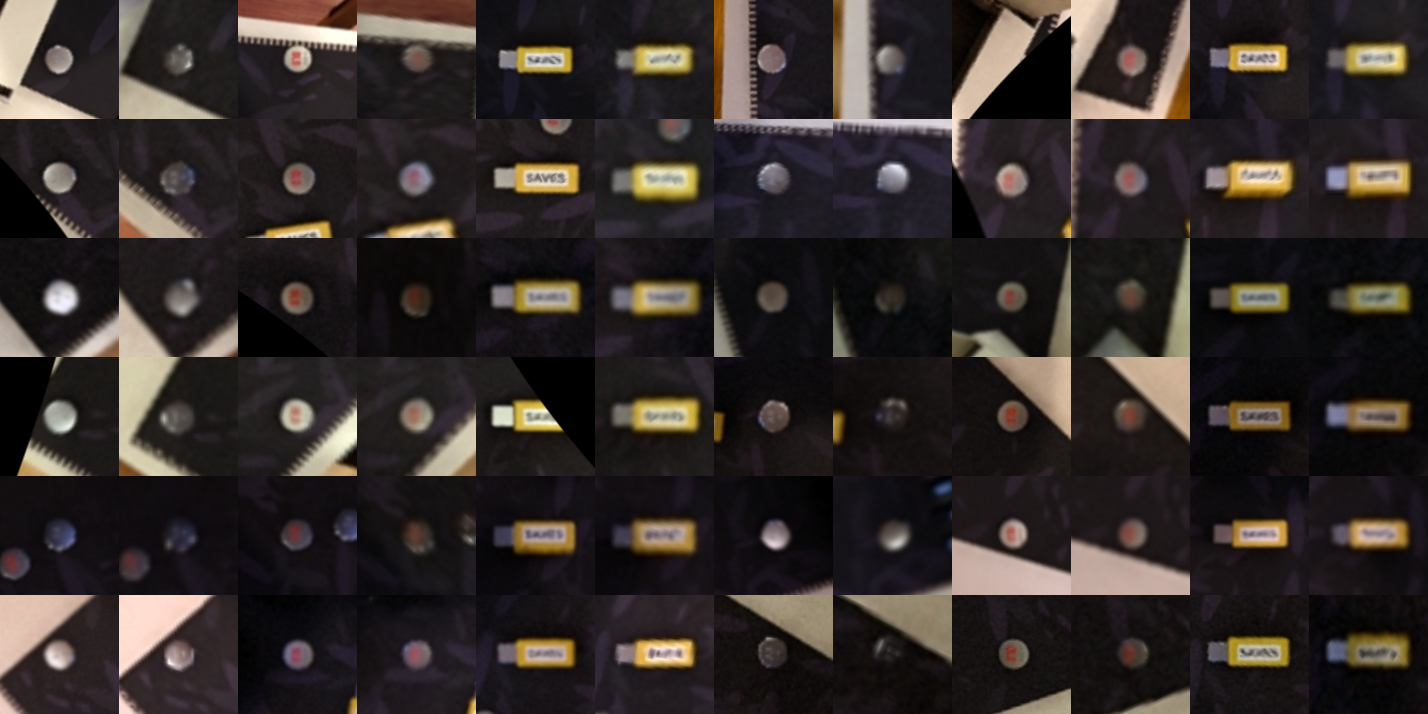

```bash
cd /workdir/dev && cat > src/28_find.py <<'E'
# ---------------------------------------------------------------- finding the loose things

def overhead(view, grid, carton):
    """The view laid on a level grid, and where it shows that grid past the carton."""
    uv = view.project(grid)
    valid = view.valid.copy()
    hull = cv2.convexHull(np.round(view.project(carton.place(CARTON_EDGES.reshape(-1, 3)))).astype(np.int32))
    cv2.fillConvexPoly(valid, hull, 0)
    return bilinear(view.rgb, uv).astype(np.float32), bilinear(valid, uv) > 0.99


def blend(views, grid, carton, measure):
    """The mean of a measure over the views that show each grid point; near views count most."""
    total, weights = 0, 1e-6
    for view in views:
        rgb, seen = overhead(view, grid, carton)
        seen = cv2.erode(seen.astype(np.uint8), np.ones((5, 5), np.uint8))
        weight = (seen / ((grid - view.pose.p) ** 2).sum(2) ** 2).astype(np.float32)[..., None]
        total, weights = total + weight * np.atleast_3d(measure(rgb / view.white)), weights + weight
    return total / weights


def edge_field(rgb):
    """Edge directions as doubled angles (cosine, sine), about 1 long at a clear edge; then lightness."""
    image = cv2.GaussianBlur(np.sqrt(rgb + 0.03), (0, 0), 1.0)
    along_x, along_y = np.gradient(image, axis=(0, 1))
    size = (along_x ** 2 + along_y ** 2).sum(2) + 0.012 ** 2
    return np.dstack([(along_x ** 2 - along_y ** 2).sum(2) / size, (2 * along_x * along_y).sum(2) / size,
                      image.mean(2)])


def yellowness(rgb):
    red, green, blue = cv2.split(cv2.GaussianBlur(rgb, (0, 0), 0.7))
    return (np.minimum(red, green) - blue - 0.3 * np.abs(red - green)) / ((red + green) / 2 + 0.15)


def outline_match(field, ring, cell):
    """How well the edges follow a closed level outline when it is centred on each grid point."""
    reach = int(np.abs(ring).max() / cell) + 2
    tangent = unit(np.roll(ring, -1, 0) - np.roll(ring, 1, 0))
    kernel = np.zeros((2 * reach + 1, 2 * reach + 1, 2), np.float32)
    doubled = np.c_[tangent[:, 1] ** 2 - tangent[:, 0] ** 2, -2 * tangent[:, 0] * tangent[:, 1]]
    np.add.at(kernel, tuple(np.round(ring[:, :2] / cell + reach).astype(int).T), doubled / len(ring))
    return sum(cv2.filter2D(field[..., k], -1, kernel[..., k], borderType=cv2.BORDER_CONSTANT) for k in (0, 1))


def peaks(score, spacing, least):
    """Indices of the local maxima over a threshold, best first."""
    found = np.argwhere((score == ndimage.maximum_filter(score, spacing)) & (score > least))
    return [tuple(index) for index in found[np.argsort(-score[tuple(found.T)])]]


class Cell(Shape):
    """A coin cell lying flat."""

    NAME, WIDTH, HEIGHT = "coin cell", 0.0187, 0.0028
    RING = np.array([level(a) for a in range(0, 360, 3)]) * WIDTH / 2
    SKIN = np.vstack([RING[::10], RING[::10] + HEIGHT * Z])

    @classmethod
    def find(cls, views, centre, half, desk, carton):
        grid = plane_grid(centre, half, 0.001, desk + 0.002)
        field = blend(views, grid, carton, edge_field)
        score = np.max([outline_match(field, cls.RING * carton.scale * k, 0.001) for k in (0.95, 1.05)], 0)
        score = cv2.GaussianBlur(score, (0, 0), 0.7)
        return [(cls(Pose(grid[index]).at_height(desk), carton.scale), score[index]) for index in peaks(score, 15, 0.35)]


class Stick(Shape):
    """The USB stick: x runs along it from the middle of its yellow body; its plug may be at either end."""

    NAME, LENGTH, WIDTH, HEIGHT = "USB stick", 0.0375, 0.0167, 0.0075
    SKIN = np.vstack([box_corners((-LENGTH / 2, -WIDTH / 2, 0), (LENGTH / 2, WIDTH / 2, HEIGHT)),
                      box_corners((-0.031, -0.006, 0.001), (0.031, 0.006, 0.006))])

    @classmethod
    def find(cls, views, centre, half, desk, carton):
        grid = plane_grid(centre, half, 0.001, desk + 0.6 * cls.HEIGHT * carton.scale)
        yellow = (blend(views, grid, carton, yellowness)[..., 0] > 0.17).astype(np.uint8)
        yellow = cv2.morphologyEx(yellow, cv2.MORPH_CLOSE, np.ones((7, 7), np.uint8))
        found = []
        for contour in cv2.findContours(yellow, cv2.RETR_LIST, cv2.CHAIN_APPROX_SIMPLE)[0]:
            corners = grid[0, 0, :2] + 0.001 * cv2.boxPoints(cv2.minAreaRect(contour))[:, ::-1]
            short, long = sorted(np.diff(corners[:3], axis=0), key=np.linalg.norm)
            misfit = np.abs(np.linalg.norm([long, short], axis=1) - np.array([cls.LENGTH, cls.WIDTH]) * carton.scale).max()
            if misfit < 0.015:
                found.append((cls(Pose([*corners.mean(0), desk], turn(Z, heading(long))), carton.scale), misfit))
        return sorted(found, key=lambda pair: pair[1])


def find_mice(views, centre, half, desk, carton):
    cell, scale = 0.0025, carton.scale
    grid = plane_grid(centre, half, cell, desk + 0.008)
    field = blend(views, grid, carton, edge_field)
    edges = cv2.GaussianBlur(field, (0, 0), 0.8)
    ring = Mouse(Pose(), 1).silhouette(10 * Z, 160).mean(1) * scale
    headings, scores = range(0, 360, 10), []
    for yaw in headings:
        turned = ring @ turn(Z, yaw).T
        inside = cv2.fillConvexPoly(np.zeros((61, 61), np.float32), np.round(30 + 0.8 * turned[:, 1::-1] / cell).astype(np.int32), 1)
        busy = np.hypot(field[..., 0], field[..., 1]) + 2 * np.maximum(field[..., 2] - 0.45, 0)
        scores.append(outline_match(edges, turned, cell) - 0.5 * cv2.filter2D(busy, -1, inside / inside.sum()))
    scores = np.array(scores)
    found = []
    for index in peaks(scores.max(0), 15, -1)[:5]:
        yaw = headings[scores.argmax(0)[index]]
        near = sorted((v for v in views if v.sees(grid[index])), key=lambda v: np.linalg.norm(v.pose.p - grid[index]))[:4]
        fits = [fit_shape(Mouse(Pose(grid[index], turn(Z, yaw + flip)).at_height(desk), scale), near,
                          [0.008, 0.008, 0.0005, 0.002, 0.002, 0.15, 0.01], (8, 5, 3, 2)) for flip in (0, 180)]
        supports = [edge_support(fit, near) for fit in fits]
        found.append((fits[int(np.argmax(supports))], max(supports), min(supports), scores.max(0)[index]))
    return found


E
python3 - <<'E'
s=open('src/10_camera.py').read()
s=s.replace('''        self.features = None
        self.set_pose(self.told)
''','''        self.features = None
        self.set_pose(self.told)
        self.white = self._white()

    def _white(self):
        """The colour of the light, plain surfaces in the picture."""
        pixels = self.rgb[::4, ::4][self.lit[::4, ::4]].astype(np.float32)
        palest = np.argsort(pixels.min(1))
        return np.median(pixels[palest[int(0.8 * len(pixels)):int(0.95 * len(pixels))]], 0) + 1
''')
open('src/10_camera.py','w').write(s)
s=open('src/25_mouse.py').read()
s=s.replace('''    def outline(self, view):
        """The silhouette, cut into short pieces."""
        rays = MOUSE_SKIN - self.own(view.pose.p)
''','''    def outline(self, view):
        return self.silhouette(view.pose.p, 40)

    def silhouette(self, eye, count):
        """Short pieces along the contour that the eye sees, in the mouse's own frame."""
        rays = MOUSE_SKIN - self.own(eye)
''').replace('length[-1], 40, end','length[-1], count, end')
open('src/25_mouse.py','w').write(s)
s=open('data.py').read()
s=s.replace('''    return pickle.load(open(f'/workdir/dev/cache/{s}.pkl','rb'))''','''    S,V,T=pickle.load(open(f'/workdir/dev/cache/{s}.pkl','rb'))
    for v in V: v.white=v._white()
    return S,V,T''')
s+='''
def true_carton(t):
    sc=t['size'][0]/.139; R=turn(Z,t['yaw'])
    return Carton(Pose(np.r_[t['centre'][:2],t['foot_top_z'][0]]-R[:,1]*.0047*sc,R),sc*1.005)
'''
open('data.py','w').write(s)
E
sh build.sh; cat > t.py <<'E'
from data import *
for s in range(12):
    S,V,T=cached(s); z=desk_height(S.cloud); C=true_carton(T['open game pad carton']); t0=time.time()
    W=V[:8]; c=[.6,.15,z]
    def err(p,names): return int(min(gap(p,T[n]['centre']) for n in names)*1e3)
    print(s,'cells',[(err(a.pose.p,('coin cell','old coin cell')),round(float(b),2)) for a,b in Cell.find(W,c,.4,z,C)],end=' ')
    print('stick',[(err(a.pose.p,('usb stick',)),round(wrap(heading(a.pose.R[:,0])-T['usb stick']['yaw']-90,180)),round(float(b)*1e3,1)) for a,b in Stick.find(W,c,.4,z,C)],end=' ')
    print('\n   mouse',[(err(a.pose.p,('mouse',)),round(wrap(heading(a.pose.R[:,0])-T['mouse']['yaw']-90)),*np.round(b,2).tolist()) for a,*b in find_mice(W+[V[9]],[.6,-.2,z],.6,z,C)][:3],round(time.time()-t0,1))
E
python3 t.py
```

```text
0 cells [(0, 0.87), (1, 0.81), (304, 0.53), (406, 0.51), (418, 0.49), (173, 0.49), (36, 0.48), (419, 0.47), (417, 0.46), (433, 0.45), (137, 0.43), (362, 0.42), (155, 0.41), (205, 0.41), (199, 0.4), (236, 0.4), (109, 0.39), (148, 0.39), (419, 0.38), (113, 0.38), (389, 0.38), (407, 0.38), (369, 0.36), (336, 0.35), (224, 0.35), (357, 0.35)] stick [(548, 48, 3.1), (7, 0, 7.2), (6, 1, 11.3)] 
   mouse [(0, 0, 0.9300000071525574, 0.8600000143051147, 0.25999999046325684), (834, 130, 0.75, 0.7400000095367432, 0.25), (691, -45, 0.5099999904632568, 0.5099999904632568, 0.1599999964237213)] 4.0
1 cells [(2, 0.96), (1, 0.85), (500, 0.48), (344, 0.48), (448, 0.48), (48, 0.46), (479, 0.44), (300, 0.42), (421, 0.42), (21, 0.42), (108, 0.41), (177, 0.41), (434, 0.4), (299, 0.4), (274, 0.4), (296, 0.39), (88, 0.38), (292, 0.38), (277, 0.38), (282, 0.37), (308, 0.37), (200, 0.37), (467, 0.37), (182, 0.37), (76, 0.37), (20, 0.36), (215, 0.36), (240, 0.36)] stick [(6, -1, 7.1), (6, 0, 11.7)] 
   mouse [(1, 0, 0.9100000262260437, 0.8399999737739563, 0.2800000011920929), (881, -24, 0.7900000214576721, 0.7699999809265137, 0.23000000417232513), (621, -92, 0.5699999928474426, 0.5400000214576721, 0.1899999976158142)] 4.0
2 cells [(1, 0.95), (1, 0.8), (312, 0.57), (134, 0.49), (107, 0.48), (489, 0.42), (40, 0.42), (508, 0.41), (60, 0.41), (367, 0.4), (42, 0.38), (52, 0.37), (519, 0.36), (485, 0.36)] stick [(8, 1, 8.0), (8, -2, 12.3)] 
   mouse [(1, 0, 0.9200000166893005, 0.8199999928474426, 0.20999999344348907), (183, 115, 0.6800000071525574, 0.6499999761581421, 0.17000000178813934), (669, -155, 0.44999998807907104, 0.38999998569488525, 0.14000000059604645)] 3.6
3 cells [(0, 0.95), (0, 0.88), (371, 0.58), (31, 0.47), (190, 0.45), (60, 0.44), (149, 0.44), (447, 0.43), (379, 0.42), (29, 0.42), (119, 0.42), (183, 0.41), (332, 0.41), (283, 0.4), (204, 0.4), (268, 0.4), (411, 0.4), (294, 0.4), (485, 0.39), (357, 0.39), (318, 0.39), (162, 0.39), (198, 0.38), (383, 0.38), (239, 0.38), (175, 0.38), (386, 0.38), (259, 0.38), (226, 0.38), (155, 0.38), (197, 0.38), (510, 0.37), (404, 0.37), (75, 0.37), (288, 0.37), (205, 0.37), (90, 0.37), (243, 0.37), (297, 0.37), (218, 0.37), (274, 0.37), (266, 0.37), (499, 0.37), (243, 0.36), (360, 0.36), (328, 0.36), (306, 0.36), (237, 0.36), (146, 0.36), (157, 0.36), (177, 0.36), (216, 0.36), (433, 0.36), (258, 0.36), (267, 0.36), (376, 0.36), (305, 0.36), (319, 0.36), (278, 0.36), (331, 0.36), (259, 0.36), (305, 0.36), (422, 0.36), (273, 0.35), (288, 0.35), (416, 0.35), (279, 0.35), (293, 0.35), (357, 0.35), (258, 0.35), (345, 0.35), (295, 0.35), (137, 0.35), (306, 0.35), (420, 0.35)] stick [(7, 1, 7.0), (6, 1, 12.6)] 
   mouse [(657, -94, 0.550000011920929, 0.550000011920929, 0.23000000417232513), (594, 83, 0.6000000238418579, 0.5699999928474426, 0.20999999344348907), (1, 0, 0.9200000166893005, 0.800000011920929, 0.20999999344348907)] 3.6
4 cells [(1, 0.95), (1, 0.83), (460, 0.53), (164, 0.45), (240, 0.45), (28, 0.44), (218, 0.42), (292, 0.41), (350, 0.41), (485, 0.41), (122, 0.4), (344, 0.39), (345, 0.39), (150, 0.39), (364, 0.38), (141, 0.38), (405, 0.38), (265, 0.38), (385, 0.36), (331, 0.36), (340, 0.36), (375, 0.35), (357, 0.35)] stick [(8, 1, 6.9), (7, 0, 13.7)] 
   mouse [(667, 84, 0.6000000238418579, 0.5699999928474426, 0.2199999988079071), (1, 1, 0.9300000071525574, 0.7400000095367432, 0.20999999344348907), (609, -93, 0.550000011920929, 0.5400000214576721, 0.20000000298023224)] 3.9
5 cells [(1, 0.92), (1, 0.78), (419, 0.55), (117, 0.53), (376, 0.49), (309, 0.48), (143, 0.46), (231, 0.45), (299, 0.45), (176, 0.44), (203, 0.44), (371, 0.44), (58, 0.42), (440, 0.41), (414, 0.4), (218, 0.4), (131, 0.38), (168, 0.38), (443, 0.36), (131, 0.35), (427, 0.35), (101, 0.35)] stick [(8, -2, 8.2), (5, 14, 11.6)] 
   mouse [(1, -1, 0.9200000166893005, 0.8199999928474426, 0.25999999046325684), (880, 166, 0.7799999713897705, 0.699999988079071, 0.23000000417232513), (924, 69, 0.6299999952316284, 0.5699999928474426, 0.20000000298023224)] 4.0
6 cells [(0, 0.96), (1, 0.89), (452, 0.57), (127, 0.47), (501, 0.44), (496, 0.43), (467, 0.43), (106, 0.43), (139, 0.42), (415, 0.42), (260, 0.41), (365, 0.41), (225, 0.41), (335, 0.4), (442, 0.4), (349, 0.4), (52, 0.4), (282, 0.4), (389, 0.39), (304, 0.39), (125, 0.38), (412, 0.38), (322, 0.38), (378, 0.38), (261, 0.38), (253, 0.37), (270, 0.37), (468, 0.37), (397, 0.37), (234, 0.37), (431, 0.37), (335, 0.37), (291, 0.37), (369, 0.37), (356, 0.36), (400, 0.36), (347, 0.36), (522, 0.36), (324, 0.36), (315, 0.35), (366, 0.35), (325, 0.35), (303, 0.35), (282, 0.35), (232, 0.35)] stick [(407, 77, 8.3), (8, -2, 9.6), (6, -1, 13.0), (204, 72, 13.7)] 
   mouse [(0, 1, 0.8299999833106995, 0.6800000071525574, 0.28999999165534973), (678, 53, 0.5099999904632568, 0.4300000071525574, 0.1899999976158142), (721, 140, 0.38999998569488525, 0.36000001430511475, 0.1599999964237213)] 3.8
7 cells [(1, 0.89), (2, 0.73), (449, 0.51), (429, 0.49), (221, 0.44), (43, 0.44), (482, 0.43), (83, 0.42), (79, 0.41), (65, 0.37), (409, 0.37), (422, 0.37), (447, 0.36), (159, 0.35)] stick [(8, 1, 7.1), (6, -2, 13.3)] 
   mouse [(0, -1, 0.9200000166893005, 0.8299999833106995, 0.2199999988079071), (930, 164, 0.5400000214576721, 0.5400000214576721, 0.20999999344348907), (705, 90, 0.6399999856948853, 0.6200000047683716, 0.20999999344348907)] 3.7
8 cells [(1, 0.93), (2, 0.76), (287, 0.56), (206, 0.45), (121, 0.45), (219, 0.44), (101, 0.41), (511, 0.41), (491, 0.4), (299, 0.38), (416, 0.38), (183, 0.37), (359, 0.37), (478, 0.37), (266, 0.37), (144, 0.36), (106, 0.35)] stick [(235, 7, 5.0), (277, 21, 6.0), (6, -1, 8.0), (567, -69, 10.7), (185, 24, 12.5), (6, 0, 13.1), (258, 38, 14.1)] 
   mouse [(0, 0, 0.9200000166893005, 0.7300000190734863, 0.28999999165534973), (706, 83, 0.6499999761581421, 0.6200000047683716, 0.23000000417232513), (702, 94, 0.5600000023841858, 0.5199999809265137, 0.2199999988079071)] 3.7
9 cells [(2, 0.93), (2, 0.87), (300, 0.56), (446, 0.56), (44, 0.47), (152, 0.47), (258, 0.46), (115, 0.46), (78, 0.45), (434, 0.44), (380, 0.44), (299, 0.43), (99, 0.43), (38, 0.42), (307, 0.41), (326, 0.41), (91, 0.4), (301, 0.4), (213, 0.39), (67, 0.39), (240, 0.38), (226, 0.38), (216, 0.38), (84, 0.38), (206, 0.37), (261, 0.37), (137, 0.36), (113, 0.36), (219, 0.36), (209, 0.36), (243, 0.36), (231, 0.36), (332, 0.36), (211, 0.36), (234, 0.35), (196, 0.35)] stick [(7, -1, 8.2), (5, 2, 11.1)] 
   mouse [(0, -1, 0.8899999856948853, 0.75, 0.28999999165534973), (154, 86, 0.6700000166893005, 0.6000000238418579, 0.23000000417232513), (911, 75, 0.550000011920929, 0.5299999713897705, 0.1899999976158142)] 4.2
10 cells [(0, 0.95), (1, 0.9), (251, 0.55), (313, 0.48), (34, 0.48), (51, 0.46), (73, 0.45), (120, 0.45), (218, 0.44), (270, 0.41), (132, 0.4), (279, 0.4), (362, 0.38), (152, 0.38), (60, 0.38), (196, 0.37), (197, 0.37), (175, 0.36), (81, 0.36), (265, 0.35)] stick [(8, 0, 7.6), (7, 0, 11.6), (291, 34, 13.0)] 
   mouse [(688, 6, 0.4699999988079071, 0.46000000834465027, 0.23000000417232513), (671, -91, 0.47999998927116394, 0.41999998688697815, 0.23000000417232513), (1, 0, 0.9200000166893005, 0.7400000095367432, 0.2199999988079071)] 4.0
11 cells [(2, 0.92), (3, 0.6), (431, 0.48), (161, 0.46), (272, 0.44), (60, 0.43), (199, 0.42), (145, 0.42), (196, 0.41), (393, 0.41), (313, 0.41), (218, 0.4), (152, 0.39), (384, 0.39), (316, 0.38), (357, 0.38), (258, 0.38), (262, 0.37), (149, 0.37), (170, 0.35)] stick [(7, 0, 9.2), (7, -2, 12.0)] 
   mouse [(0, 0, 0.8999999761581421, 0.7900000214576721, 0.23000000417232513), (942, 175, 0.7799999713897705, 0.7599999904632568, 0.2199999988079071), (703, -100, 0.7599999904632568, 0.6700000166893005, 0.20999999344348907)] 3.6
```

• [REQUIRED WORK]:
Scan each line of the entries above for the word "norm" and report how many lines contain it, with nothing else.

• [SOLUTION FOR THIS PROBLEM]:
3